Carla smiled as she printed my receipt—two packs of Newports, a Slim Jim, and sixty dollars on pump eight. After I had paid, I went and lit up on the curb, hiding from the rain beneath an awning. Car was full, and my jacket was thin, but I didn't want to keep driving. I just wanted to sit out in the cold and smoke. 

I did a lot of smoking. When I first saw them, I had been lying on the softball field, high off my rocker. I thought it had been a hallucination, which had happened before, but it was real. The cops didn't believe me, but it was real. I was just the only one who could see them. That didn't make it any less real. 

Parents made me see a therapist after that. Therapist thought I had a problem—what a load of bullshit. I still wonder about him. My high school therapist. His job must have been hard. He must've hated looking at kids and thinking they were just starting up on that slow trajectory to madness. He was probably already feeling it burning in the back of his mind.

And I was thinking about the therapist and about Carla, a girl whose story I had already made up in my head.
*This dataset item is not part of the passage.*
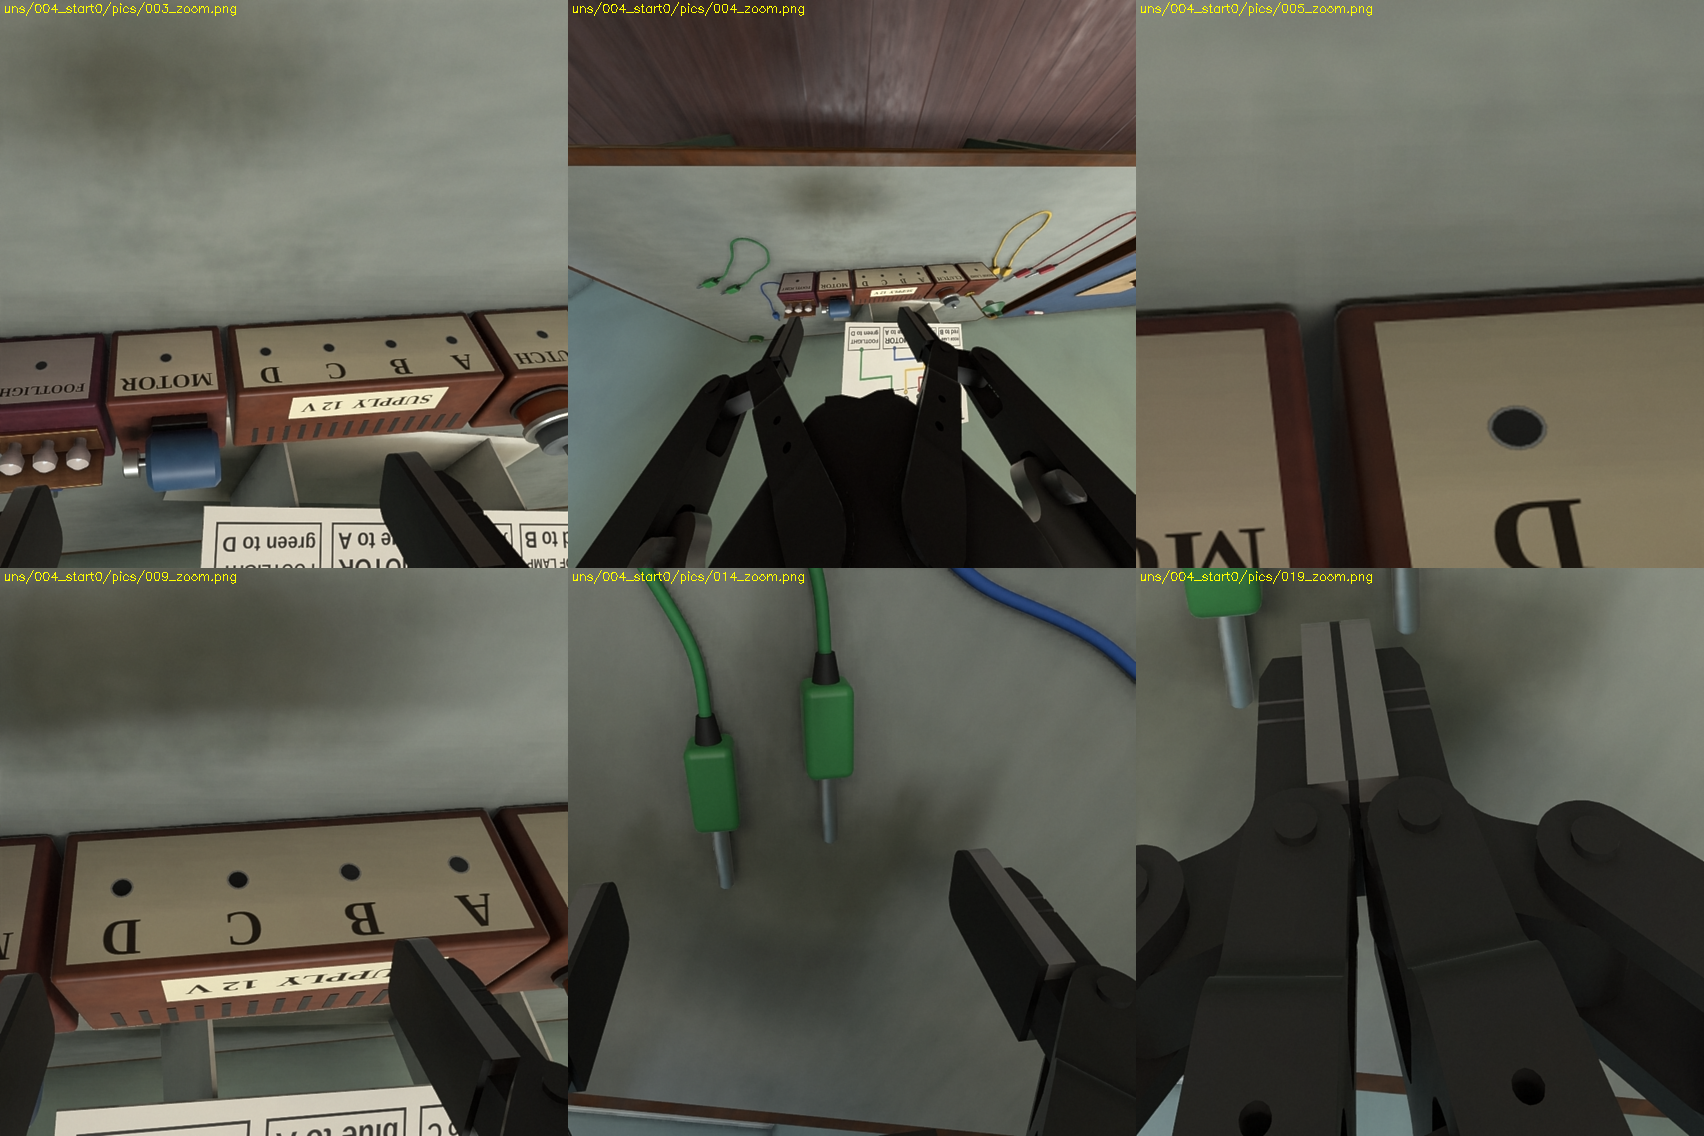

And I was thinking they might never show up for her. Or maybe the cold would be enough to keep them at bay. Or maybe nothing would ever be enough.

And that’s when I saw them, because they came. They always came.

Two of them, circling in the sky like stars. They shined about half as bright, but the light was a vibrant red, so you knew they were there. You knew they weren't just stars. They seemed to orbit each other with some gravity that was different from the known. The whole scene—the lights, the rain, the orbit—seemed special. 

Fuckers.

Part of me wanted to just start driving, but it was better to wait it out. They got angry when I didn't stay to watch, and last time they’d been angry, I’d had to replace Rusty’s whole engine. 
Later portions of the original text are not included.